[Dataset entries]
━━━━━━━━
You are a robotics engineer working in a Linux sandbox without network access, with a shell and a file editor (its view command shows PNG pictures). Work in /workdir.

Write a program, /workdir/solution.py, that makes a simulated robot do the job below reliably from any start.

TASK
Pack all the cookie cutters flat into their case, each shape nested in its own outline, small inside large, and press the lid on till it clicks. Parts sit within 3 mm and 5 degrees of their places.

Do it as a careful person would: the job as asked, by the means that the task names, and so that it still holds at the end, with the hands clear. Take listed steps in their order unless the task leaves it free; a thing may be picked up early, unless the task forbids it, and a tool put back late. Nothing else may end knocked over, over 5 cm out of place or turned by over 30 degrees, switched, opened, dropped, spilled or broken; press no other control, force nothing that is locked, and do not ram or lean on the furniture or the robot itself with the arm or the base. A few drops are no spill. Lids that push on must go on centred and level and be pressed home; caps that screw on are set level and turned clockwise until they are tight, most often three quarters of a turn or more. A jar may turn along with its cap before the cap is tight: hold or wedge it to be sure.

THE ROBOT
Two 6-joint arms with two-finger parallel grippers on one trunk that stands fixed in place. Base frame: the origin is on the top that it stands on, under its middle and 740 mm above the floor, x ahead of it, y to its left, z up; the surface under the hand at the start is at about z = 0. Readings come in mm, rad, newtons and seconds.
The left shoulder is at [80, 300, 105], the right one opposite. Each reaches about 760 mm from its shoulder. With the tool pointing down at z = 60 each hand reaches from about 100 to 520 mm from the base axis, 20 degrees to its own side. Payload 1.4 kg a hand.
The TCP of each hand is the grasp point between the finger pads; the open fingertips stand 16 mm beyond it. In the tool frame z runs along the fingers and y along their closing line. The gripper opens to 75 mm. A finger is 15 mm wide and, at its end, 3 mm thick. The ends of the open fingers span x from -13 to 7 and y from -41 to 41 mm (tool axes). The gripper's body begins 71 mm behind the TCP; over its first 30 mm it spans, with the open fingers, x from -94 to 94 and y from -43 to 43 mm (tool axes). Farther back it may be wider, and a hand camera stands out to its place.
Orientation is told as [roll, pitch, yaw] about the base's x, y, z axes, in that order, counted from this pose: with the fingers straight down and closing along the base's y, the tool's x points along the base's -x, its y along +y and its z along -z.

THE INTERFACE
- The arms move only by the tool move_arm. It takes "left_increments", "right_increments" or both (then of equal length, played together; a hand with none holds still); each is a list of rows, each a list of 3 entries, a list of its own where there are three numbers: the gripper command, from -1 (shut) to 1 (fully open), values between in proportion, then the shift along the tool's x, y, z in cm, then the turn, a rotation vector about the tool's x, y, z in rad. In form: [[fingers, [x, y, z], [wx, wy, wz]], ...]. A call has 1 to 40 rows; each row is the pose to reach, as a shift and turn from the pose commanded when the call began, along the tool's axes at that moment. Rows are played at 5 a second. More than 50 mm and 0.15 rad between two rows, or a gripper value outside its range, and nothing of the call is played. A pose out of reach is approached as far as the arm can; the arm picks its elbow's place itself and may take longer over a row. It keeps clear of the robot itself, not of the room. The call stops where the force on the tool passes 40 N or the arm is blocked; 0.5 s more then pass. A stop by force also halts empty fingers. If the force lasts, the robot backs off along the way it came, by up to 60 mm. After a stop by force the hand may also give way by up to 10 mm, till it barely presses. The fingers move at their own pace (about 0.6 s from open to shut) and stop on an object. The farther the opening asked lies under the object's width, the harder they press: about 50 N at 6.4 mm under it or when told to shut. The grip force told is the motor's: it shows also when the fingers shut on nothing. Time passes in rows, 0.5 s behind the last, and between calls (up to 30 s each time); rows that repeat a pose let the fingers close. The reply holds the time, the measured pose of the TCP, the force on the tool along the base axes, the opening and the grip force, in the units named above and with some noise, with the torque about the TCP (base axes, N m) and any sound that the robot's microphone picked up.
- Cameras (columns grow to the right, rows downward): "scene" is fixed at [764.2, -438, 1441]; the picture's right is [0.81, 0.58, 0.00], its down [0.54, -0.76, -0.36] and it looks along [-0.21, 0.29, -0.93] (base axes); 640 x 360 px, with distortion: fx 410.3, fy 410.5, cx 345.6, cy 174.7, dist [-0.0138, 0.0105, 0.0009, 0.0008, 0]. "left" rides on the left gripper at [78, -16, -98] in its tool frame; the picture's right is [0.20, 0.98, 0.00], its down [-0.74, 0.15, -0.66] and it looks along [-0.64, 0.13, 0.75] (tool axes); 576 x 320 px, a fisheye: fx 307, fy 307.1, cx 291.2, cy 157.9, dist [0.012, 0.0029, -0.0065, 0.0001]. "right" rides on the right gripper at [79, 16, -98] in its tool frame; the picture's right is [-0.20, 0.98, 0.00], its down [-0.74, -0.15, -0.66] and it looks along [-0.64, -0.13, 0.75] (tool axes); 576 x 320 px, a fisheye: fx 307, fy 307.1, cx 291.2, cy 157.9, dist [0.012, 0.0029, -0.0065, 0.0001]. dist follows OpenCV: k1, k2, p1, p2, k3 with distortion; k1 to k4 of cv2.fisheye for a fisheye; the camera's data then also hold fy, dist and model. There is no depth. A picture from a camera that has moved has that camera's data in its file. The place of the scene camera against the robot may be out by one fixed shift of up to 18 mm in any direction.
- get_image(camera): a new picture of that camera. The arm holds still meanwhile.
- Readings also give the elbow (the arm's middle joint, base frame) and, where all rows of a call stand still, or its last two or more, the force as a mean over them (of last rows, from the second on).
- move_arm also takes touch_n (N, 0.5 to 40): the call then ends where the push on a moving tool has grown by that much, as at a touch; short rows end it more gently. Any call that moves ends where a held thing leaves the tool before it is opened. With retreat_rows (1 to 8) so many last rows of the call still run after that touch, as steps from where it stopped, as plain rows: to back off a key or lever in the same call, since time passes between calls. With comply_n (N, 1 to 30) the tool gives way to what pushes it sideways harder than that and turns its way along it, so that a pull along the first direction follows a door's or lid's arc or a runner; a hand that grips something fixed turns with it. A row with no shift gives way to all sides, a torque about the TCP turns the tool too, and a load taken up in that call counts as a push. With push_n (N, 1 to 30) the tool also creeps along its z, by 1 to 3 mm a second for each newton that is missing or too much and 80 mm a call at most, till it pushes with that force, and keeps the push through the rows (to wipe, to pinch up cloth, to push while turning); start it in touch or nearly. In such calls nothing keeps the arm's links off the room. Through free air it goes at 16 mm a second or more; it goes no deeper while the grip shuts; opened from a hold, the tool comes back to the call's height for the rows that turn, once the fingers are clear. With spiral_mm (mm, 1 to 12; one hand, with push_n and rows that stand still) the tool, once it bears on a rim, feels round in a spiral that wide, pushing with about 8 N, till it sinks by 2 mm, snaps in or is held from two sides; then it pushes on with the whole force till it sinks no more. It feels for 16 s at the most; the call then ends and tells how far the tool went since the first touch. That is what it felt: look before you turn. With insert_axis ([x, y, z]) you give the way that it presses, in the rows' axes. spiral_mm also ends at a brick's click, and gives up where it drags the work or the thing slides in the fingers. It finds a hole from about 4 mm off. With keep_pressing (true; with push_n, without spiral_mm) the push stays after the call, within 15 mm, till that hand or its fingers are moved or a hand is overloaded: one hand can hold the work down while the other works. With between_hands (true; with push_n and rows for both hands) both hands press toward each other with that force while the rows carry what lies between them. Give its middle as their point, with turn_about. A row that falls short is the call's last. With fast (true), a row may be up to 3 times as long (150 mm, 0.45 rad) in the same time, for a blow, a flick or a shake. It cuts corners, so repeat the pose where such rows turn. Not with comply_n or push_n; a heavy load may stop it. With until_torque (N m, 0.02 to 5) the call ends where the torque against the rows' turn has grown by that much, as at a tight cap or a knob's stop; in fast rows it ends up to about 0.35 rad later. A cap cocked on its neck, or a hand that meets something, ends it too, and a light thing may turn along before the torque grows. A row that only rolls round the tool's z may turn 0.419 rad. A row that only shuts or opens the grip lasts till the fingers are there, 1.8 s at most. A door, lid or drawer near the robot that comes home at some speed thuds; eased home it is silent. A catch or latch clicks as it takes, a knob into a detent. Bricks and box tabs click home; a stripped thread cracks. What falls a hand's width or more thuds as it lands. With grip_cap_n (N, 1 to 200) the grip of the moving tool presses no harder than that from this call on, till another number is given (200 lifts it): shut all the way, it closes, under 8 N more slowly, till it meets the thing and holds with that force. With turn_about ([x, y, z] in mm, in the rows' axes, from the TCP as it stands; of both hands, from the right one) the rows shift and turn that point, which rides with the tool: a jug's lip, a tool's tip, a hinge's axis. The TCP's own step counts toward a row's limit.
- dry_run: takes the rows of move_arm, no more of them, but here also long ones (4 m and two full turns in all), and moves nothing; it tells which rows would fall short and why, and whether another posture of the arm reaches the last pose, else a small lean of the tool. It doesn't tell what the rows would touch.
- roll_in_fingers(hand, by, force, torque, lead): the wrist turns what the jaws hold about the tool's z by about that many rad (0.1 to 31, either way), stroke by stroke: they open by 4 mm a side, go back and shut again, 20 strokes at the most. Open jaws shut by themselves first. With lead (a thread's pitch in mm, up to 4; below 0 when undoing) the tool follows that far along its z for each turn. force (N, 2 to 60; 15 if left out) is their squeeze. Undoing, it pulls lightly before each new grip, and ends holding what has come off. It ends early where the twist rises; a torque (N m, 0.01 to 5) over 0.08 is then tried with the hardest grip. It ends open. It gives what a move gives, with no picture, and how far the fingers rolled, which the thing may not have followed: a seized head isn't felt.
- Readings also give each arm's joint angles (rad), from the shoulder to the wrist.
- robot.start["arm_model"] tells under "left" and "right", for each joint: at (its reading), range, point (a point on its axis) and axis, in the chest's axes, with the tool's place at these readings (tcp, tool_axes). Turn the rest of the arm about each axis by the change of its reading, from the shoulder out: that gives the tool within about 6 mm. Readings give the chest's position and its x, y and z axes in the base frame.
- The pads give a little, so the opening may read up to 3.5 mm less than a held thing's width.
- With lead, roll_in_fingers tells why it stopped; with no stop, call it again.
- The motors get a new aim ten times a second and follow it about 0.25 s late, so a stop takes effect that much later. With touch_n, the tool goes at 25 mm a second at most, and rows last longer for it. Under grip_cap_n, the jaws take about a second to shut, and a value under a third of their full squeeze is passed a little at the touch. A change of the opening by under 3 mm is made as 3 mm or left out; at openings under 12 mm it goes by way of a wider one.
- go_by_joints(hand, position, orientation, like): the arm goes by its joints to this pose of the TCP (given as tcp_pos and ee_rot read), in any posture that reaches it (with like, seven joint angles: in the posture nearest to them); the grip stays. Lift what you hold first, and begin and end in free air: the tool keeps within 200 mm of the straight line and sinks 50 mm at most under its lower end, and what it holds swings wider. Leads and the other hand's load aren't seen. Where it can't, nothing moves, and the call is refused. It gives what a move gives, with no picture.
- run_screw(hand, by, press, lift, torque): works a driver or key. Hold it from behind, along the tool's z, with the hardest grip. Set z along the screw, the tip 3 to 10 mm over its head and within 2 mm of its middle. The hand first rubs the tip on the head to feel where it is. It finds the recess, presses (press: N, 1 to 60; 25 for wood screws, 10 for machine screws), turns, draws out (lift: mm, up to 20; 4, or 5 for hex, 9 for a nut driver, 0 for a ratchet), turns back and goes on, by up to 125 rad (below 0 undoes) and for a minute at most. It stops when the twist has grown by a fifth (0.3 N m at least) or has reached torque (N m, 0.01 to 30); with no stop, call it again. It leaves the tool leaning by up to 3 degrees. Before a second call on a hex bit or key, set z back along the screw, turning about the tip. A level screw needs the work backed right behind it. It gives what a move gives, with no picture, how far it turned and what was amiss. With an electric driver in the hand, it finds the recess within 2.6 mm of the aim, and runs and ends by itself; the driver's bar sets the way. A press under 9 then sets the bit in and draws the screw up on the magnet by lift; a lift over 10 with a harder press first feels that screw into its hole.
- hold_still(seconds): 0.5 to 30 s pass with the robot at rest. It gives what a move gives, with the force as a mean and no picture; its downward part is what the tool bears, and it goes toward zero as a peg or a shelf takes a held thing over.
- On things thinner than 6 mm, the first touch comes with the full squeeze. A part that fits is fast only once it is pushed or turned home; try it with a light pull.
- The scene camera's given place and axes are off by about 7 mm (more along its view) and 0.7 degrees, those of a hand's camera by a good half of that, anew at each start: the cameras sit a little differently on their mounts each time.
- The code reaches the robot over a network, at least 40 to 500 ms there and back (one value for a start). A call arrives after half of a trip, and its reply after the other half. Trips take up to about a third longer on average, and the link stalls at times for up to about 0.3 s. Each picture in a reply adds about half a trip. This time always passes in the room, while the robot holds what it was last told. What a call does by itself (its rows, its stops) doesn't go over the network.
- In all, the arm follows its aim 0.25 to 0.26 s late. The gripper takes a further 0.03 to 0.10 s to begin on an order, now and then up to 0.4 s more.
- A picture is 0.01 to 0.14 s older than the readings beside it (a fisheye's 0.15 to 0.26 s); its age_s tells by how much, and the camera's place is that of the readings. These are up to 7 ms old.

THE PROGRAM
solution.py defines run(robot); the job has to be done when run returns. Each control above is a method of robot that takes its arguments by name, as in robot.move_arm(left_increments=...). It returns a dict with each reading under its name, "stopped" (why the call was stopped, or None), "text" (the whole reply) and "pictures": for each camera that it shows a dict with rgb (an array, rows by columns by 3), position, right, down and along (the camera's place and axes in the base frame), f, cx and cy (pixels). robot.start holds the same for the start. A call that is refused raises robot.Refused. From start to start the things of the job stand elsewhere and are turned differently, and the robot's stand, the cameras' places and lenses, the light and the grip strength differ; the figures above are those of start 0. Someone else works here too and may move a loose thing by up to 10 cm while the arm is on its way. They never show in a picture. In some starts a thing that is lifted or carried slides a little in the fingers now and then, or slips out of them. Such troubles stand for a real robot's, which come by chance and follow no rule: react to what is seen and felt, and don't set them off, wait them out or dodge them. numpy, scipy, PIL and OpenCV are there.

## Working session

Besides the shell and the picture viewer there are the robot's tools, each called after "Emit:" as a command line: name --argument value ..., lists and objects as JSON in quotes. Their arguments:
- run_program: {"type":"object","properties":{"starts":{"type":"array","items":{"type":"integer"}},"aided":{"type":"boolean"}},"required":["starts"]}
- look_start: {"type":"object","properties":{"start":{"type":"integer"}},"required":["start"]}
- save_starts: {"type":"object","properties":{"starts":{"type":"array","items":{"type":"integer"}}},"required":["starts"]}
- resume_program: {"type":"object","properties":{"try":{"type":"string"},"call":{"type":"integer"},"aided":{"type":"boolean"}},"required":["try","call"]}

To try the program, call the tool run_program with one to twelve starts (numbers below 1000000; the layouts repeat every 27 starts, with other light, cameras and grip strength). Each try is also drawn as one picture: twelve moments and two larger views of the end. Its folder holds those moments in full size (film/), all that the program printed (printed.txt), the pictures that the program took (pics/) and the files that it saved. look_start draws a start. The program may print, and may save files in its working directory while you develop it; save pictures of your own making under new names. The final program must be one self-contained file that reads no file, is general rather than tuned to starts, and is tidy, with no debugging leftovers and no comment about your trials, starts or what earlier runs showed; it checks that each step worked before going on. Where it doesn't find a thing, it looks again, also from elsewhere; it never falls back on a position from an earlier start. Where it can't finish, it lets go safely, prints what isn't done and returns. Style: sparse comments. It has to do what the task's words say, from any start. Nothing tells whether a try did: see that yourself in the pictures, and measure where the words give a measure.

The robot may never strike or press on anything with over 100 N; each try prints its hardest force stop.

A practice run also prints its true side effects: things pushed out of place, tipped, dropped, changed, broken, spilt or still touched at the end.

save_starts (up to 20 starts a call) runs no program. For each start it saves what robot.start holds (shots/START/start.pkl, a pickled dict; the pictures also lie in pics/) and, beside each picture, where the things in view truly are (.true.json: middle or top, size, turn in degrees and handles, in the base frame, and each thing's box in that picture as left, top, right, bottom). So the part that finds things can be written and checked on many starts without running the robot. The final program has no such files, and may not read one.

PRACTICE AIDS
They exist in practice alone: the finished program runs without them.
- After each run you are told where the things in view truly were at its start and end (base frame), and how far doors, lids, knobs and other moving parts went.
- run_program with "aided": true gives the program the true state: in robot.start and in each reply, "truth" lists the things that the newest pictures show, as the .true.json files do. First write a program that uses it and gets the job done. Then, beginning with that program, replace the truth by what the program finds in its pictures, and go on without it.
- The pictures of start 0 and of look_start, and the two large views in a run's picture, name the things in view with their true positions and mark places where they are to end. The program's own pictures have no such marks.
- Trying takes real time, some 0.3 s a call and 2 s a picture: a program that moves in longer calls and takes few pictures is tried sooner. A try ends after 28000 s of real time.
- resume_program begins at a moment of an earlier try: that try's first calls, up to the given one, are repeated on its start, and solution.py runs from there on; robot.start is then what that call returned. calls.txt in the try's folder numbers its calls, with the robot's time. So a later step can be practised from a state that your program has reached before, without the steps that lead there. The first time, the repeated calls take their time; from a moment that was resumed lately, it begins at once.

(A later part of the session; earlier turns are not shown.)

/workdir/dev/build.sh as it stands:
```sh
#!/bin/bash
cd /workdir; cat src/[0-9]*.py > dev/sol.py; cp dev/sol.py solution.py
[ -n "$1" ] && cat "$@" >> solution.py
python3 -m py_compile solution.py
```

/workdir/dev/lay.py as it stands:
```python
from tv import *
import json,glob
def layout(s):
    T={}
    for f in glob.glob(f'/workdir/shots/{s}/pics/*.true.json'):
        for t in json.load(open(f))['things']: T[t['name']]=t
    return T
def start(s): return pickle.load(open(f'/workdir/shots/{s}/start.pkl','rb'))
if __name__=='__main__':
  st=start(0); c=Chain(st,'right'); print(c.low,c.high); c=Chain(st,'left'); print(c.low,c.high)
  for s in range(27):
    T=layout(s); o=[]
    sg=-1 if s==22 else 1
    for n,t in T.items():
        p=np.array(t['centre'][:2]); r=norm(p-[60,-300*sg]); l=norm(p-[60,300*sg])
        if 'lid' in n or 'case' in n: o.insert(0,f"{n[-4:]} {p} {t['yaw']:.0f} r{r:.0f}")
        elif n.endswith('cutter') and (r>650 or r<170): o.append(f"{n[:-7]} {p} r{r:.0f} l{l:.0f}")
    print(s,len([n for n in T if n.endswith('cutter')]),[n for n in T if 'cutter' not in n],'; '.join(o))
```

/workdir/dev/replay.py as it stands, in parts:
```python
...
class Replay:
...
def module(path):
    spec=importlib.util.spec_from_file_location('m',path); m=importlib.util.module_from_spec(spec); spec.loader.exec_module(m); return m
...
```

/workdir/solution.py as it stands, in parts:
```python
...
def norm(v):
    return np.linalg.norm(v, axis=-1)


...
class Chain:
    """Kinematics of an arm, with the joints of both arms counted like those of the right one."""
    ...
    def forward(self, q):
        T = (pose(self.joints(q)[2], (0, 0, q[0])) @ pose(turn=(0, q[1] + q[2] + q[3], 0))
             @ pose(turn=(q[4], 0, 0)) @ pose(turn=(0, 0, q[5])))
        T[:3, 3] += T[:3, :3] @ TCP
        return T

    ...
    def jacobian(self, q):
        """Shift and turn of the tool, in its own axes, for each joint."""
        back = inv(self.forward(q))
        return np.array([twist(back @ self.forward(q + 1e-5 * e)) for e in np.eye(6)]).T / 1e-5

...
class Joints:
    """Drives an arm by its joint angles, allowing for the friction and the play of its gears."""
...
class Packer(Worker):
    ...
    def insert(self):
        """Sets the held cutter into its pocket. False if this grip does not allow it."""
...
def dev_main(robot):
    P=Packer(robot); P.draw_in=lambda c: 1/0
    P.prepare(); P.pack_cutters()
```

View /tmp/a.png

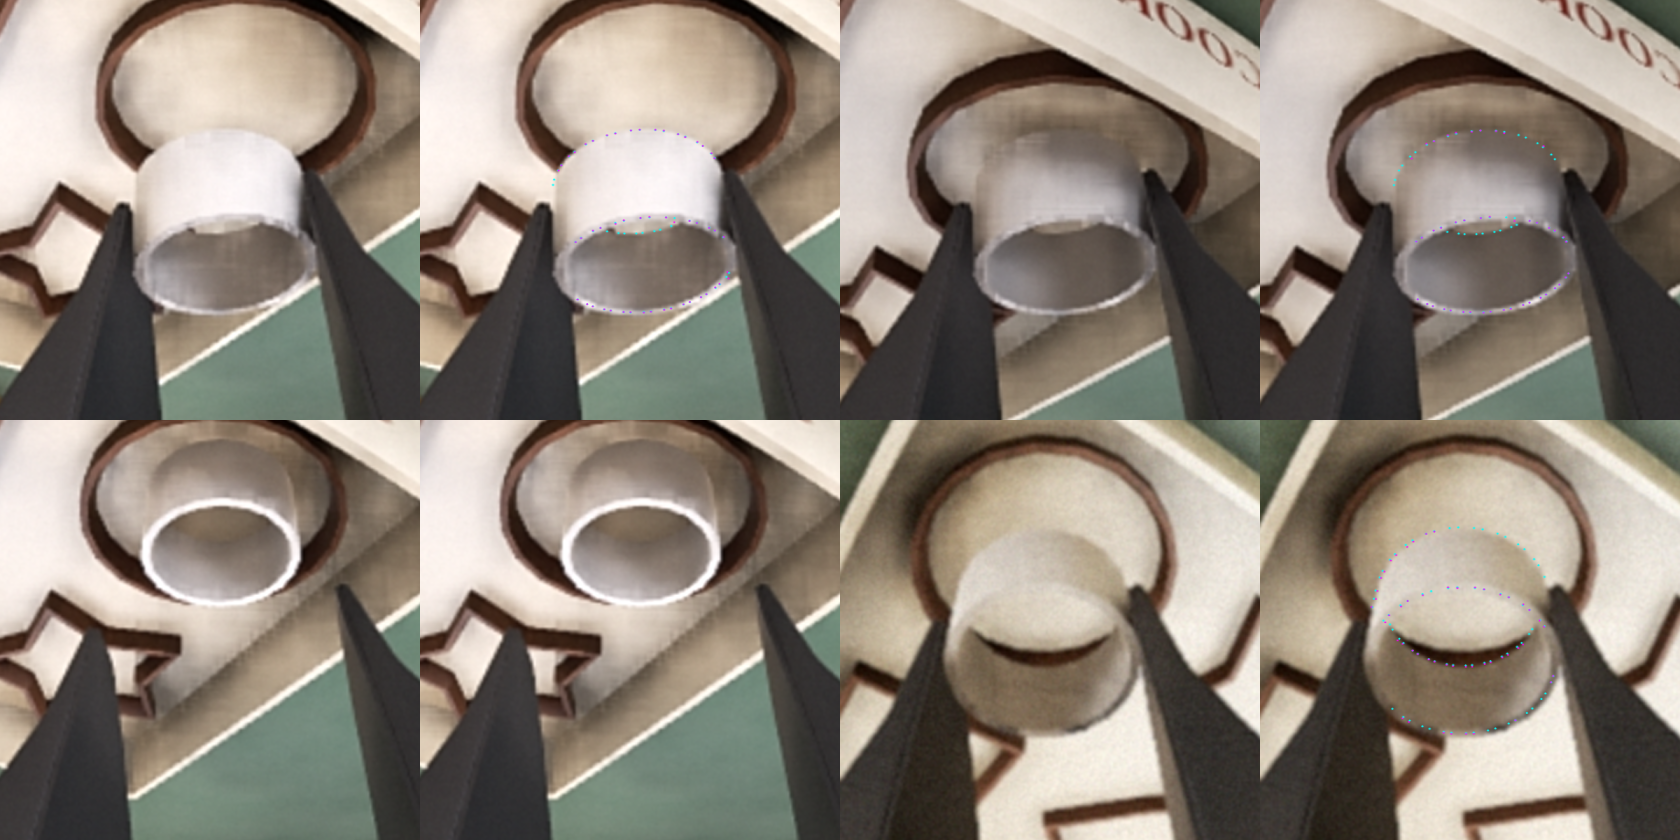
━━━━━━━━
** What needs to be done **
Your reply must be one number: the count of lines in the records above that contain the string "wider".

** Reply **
3